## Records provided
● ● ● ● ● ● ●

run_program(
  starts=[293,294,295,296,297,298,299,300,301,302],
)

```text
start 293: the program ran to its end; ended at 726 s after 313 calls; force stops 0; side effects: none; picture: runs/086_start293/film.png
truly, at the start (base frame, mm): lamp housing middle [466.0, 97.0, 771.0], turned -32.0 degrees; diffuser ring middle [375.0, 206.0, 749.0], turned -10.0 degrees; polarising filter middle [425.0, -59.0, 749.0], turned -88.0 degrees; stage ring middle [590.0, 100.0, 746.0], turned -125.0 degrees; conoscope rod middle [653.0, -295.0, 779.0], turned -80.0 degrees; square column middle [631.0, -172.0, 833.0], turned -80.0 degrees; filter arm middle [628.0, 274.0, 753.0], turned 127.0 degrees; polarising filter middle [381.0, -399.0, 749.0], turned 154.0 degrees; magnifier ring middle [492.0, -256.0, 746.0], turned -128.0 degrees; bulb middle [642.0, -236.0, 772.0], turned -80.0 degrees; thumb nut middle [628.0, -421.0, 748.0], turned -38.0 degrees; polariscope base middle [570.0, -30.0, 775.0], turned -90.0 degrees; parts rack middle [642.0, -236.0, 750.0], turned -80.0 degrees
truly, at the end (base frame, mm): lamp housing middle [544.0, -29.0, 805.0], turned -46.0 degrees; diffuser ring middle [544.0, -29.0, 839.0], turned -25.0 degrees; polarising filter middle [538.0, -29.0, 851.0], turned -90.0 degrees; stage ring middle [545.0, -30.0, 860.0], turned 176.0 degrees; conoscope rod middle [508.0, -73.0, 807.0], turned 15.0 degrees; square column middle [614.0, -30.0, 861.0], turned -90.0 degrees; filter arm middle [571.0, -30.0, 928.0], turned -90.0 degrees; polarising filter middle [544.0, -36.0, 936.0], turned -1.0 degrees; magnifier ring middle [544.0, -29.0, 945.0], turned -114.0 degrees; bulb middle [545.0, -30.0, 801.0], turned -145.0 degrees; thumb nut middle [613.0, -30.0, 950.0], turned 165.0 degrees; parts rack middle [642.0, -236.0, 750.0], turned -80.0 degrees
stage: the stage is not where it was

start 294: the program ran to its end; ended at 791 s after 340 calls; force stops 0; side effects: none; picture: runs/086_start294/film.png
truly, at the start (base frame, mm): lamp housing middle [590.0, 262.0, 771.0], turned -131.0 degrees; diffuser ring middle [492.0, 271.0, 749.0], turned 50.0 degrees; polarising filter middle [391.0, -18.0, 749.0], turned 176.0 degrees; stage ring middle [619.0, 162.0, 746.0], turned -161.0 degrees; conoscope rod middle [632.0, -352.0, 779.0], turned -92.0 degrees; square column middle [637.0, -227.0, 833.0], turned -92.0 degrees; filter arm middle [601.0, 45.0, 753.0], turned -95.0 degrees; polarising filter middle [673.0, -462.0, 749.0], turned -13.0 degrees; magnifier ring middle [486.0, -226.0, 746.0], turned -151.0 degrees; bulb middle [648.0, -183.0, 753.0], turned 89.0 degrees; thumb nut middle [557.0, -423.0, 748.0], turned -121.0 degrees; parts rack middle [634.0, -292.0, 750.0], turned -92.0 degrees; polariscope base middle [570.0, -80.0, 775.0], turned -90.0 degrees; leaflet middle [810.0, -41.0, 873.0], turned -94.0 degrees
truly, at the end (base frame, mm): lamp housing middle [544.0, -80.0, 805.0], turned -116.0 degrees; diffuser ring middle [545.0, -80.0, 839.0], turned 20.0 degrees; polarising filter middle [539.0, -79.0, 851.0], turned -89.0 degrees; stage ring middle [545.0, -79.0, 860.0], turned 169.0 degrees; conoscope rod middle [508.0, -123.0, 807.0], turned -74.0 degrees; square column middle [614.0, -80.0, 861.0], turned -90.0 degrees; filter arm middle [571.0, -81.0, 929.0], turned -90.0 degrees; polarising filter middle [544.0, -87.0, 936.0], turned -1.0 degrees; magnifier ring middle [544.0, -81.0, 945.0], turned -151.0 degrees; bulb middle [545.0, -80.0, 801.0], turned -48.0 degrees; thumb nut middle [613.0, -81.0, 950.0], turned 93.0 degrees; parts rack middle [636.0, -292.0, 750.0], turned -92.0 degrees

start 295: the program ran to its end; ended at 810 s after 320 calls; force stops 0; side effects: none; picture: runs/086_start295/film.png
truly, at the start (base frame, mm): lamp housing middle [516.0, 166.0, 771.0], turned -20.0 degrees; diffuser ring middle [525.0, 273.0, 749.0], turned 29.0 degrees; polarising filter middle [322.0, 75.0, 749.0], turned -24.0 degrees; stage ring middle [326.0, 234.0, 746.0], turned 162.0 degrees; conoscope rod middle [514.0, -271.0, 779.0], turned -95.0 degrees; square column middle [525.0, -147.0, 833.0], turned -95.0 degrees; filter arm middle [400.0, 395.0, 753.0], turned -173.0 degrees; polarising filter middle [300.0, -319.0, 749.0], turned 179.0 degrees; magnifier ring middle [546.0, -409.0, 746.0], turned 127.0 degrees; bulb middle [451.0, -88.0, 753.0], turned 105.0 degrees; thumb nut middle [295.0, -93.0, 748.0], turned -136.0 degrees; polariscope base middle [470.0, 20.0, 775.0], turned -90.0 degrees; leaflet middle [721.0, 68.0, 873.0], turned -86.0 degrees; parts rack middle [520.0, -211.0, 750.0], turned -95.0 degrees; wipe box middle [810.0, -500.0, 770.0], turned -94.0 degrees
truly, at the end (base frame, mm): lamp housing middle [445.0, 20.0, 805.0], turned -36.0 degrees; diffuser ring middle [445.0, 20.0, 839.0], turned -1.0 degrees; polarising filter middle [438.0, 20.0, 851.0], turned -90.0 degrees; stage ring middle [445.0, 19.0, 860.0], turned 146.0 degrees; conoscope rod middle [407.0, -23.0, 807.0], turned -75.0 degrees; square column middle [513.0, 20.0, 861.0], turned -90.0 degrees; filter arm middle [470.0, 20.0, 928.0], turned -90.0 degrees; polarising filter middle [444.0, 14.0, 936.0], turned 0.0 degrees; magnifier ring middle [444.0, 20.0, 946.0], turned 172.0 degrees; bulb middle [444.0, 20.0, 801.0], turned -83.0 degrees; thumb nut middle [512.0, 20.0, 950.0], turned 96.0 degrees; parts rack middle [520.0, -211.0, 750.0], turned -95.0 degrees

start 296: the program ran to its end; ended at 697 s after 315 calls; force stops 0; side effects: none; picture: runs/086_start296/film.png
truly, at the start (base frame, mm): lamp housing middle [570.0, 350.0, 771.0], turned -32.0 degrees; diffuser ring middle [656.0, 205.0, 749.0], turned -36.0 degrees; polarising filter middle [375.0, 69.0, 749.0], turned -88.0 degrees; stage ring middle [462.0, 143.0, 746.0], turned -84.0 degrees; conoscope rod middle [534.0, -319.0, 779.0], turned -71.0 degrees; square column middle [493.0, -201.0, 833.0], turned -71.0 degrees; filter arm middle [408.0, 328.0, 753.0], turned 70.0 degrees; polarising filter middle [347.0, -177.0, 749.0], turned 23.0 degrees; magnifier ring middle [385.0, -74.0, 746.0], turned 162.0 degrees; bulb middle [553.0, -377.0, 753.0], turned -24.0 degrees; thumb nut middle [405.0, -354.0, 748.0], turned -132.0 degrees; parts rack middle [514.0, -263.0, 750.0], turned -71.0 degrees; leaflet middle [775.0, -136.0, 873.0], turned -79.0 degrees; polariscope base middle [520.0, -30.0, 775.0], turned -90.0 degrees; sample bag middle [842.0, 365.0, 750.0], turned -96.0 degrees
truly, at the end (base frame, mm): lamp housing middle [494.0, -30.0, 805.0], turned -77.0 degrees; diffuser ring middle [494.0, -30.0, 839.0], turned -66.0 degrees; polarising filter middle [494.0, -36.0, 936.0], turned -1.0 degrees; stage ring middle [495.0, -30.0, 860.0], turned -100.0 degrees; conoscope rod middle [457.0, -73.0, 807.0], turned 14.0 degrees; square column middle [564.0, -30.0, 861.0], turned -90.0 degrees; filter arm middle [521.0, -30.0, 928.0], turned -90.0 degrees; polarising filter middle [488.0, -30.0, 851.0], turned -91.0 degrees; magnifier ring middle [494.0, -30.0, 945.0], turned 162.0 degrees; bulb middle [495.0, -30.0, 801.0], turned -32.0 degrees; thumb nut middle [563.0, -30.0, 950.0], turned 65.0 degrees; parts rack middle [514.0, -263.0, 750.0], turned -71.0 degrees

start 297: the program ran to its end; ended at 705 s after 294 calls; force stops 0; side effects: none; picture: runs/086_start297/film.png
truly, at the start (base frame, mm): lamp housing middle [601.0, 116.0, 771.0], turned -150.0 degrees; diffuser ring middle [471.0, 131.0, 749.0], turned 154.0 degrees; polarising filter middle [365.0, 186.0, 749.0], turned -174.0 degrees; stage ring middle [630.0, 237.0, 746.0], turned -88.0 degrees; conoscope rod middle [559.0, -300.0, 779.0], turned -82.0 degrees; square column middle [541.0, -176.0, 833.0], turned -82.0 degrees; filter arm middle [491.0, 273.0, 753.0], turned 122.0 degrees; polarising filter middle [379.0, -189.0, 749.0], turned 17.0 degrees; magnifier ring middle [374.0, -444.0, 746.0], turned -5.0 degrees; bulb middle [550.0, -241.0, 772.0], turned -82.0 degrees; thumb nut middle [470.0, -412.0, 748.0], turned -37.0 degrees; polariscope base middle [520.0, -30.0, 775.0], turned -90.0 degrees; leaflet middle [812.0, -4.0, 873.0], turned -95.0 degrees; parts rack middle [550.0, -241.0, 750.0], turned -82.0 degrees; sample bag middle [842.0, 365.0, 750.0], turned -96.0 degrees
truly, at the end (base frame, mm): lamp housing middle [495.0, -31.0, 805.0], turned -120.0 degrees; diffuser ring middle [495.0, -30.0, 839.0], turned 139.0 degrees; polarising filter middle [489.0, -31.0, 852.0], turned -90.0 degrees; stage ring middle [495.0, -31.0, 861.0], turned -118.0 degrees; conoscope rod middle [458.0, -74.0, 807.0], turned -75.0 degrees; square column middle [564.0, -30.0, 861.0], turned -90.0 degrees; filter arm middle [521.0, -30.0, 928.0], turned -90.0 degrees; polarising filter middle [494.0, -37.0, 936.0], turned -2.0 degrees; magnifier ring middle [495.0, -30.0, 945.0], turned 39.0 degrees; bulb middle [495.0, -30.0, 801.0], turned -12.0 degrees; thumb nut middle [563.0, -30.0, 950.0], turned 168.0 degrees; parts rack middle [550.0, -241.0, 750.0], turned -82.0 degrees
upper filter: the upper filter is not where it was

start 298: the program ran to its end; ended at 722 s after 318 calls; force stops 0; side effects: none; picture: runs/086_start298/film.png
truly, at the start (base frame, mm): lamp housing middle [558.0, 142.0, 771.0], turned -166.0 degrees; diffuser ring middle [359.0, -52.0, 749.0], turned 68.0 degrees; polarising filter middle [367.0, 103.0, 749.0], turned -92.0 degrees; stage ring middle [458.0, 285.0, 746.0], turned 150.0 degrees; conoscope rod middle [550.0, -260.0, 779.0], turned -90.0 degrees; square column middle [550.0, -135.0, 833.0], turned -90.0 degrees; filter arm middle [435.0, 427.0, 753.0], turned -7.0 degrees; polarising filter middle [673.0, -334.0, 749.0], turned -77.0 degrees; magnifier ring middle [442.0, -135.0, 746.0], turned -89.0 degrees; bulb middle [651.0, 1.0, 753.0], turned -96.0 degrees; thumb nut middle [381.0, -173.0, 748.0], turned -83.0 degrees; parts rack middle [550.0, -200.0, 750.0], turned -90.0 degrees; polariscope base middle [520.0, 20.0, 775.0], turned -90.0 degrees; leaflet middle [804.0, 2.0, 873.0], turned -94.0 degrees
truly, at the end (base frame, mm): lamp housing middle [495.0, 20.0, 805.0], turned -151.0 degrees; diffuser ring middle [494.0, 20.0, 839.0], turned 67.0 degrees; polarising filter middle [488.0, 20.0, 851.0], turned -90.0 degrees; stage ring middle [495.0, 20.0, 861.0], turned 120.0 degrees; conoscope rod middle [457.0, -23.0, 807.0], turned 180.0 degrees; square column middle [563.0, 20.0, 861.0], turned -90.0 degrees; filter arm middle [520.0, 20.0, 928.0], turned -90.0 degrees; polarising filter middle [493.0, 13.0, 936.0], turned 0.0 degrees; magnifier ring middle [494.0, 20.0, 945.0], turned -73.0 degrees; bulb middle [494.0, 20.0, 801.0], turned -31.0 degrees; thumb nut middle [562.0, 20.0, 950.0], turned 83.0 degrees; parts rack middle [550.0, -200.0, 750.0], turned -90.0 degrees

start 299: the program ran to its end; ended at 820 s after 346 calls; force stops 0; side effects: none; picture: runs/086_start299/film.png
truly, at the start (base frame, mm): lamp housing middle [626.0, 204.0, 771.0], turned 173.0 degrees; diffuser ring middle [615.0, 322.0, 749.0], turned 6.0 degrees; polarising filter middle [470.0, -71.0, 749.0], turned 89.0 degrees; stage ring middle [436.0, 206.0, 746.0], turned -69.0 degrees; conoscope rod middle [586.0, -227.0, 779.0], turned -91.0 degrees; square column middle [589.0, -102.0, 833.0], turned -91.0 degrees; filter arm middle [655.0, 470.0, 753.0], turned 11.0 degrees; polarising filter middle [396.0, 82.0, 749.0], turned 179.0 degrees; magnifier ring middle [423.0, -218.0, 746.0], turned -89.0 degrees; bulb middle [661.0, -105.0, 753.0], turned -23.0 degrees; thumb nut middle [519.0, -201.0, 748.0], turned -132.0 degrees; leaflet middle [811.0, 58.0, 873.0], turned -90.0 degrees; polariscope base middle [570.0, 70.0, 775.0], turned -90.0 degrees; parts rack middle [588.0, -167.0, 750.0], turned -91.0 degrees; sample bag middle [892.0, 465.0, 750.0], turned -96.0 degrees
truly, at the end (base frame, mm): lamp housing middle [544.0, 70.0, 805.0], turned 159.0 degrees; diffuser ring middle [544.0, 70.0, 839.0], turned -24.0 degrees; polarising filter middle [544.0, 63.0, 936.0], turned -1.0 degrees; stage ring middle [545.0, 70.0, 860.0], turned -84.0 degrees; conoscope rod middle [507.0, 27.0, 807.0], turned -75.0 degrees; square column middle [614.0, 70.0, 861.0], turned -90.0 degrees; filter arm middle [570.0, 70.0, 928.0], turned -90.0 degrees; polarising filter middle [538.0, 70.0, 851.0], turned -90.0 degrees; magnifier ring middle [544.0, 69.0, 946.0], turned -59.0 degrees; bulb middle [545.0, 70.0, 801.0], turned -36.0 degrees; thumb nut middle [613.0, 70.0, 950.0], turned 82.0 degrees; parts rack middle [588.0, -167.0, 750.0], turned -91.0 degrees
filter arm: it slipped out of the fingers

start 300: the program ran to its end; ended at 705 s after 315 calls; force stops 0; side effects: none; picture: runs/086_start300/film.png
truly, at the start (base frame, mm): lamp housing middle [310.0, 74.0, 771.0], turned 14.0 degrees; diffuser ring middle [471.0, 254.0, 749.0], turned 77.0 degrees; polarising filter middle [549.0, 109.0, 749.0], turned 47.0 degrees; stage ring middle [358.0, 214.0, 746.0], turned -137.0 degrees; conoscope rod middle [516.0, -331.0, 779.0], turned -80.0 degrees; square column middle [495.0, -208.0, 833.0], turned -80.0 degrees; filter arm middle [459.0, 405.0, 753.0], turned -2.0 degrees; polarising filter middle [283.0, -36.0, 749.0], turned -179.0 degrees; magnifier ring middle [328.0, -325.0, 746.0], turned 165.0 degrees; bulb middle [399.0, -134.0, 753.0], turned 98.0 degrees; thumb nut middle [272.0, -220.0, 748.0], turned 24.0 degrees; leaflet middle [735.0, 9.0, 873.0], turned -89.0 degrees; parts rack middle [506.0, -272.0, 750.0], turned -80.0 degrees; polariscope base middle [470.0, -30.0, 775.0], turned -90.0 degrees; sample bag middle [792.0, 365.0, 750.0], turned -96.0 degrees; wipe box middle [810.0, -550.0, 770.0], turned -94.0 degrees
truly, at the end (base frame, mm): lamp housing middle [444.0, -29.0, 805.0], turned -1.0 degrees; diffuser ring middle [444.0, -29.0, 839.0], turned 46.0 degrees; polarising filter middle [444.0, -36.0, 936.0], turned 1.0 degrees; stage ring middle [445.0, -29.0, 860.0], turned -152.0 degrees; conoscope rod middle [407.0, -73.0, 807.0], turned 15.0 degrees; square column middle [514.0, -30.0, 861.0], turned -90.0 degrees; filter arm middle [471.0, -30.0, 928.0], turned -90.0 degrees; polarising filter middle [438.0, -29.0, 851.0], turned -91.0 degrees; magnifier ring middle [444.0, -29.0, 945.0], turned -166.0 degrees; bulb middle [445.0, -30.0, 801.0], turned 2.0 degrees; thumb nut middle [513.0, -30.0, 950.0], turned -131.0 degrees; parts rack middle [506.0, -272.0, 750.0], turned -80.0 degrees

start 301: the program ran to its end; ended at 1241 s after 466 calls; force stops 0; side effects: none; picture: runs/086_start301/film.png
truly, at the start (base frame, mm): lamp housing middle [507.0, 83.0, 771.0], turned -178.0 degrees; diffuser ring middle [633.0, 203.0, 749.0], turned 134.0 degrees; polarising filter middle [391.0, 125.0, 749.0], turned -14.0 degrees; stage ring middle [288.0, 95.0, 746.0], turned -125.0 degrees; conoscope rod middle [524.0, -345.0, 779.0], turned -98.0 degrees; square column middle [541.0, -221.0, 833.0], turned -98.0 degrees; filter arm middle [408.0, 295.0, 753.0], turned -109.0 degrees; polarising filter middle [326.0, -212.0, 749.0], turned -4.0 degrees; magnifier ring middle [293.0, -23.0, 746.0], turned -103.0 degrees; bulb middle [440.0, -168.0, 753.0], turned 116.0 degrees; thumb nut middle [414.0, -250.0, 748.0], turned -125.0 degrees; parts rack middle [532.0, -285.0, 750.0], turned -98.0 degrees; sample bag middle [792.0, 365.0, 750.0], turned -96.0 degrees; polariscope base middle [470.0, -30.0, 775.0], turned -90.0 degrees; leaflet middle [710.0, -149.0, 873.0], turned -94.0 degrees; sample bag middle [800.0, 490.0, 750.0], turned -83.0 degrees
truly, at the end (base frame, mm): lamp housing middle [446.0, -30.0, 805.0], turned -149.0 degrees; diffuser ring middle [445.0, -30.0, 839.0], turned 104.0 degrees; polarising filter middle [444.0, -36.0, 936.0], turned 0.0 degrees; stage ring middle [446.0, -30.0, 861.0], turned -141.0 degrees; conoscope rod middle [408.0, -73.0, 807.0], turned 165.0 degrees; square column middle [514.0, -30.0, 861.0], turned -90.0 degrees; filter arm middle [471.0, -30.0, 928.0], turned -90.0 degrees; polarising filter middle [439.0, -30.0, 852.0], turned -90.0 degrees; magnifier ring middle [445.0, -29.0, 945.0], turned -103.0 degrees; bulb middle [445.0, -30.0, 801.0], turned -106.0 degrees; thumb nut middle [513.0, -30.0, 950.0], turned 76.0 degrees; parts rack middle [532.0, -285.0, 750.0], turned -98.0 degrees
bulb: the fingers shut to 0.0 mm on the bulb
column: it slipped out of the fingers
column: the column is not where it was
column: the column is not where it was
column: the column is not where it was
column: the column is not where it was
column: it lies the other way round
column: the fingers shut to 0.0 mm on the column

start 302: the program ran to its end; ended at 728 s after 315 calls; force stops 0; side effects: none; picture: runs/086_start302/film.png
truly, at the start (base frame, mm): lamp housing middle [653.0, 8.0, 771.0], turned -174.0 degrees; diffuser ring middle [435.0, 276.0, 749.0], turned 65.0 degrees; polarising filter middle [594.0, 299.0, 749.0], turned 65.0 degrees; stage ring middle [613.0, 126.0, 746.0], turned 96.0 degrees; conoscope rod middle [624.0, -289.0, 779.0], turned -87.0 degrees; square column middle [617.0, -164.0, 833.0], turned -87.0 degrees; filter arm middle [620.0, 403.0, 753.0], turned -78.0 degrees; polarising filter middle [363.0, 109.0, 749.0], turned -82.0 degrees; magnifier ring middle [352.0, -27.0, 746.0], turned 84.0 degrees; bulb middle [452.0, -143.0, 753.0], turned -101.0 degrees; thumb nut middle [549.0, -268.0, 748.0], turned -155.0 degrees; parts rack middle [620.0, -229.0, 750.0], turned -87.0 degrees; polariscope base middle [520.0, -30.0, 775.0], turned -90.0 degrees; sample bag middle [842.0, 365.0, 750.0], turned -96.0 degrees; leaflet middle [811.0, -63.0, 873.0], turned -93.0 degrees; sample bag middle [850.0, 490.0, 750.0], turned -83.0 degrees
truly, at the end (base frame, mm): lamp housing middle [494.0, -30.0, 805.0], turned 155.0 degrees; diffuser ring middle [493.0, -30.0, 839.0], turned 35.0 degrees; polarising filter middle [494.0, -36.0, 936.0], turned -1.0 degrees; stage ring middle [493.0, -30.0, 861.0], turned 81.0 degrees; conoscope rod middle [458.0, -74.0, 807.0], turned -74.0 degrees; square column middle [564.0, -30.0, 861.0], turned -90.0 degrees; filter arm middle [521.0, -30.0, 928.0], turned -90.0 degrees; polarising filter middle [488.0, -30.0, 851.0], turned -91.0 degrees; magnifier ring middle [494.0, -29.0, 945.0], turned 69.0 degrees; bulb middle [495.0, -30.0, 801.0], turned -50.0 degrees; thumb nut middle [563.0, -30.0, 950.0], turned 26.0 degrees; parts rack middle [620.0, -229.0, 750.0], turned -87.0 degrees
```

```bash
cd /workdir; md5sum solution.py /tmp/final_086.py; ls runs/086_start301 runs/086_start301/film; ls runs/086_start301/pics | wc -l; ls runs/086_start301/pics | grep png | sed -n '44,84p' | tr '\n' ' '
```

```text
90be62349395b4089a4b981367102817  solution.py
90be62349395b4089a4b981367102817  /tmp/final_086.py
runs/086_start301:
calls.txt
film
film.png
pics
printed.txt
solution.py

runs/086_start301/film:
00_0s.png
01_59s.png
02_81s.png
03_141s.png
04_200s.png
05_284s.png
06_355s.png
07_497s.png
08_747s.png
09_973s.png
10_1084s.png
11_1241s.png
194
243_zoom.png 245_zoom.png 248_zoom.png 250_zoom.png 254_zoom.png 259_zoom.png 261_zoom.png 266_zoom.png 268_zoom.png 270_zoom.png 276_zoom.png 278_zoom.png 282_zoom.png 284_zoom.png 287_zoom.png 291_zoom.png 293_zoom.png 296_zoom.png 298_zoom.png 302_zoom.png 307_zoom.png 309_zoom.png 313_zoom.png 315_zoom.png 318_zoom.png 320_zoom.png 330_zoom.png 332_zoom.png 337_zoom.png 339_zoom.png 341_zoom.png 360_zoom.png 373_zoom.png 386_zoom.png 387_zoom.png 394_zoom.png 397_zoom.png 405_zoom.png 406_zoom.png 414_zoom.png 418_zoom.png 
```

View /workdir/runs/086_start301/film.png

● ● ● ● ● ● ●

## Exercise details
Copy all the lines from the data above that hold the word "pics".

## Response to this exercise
cd /workdir; md5sum solution.py /tmp/final_086.py; ls runs/086_start301 runs/086_start301/film; ls runs/086_start301/pics | wc -l; ls runs/086_start301/pics | grep png | sed -n '44,84p' | tr '\n' ' '
pics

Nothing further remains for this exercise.